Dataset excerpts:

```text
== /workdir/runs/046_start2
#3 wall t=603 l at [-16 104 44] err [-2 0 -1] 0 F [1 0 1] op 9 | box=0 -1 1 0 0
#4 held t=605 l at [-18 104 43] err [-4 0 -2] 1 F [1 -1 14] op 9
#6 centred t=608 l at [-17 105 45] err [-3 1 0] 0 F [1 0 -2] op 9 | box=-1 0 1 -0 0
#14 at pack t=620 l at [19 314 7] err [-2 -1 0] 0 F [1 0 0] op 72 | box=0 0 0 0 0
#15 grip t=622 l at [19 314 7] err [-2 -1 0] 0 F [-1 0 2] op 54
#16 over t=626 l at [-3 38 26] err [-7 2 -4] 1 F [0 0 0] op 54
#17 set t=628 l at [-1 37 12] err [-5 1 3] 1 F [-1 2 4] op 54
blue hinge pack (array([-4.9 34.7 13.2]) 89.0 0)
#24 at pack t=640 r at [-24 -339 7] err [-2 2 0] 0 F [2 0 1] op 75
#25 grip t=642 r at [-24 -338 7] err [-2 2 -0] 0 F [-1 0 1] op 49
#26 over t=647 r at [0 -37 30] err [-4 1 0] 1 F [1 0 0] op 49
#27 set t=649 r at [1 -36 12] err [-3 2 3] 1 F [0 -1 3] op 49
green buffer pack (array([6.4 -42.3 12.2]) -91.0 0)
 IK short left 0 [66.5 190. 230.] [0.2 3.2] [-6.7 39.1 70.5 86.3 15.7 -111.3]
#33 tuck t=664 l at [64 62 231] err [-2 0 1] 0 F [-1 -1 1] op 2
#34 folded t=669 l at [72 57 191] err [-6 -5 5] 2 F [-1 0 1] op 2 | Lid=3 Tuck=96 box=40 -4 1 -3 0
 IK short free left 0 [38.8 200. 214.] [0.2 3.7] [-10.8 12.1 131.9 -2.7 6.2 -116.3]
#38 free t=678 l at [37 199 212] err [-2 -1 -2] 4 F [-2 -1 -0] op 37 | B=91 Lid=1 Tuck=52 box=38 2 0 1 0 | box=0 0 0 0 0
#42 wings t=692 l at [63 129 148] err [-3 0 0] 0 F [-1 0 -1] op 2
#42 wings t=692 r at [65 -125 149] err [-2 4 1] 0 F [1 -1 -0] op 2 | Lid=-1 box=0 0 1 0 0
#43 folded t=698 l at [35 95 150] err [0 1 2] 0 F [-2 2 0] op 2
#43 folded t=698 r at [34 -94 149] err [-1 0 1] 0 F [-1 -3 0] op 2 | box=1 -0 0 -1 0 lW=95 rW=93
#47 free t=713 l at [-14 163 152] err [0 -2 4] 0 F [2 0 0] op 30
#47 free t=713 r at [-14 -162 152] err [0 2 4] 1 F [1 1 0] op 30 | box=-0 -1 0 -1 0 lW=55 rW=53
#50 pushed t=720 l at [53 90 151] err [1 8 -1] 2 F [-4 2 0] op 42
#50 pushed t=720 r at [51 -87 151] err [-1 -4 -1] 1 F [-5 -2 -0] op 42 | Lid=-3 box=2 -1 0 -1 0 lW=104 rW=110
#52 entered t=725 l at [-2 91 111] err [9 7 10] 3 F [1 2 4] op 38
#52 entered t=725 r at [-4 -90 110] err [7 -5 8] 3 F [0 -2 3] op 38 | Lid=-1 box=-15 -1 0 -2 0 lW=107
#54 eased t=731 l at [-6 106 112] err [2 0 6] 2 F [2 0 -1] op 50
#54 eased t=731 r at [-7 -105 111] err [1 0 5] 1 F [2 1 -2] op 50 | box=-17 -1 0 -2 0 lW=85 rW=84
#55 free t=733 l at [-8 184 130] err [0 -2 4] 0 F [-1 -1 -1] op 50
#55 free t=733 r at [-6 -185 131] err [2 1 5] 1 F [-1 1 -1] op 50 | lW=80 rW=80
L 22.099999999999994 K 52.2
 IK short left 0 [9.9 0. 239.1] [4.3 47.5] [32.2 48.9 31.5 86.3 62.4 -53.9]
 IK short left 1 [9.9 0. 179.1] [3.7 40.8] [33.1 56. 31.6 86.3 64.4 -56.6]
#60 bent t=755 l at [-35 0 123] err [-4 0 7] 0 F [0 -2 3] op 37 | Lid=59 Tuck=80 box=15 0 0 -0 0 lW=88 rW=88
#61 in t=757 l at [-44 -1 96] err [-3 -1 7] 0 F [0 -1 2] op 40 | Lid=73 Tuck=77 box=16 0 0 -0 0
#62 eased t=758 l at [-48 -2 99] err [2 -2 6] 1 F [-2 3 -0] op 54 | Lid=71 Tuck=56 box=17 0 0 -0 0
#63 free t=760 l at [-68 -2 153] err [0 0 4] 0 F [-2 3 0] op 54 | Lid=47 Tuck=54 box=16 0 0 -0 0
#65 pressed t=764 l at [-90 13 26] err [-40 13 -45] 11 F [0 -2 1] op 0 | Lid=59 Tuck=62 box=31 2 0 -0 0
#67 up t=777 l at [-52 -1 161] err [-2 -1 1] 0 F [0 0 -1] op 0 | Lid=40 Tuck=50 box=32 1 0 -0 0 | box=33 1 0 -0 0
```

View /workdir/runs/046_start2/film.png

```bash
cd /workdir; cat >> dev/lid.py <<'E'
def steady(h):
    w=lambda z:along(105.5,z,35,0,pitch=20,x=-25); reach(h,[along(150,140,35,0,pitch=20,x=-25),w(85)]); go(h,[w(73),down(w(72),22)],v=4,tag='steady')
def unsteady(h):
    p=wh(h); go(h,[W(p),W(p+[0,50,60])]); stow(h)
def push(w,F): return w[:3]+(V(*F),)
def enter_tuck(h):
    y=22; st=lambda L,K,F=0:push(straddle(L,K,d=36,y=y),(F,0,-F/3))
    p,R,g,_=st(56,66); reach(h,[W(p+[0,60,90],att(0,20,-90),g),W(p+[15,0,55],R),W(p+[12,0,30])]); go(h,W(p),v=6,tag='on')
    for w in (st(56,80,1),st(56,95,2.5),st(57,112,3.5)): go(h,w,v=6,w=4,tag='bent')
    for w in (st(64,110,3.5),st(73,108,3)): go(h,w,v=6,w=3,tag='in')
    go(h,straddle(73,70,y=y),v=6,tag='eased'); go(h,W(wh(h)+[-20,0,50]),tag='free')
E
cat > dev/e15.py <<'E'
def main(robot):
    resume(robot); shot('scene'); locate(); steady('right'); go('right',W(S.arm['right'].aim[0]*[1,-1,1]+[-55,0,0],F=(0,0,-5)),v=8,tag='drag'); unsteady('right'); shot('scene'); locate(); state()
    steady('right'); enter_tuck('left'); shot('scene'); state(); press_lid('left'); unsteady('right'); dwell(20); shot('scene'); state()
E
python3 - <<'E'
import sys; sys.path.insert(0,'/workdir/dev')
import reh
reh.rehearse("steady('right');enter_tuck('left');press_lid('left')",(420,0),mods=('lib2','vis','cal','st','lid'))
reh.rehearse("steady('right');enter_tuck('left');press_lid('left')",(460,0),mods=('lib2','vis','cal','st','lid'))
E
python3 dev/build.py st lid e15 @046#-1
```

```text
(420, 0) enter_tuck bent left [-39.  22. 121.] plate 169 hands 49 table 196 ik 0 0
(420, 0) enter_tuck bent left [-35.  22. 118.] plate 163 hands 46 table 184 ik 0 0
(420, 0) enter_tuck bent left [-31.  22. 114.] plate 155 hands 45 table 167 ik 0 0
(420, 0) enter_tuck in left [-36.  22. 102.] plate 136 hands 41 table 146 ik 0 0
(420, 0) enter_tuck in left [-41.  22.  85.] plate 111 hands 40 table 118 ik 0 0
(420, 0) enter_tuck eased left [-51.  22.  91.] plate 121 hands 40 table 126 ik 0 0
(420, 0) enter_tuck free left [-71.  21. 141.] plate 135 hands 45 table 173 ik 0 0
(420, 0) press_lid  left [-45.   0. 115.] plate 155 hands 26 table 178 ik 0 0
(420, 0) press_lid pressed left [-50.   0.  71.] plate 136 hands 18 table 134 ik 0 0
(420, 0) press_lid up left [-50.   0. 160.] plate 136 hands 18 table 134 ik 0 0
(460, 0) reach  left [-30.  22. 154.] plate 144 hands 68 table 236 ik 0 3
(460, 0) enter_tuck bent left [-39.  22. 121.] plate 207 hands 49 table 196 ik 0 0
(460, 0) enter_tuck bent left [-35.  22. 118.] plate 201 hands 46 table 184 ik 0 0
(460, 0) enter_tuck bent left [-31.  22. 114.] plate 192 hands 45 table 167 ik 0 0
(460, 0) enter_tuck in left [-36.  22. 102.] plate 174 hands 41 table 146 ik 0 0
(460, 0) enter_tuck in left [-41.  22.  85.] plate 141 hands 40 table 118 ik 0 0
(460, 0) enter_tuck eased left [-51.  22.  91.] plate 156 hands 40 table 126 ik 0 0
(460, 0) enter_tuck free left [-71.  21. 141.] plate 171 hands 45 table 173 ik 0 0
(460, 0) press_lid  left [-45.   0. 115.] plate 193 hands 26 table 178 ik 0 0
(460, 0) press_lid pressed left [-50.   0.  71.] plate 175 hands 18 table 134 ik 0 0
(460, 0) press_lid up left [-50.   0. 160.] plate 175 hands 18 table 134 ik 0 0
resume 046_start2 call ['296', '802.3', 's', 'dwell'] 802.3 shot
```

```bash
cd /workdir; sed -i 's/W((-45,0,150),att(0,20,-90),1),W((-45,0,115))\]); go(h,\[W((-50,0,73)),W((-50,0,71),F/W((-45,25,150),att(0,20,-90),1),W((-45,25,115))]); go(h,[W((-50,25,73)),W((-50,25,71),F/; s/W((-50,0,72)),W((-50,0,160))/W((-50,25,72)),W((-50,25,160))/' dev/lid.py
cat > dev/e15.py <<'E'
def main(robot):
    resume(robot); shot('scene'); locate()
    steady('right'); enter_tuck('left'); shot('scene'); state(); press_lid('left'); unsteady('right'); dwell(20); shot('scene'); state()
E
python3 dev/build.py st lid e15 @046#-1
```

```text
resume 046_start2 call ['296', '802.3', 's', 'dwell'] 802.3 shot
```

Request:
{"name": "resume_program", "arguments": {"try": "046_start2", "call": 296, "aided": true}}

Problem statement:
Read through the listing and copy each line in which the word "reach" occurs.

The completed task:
    w=lambda z:along(105.5,z,35,0,pitch=20,x=-25); reach(h,[along(150,140,35,0,pitch=20,x=-25),w(85)]); go(h,[w(73),down(w(72),22)],v=4,tag='steady')
    p,R,g,_=st(56,66); reach(h,[W(p+[0,60,90],att(0,20,-90),g),W(p+[15,0,55],R),W(p+[12,0,30])]); go(h,W(p),v=6,tag='on')
(460, 0) reach  left [-30.  22. 154.] plate 144 hands 68 table 236 ik 0 3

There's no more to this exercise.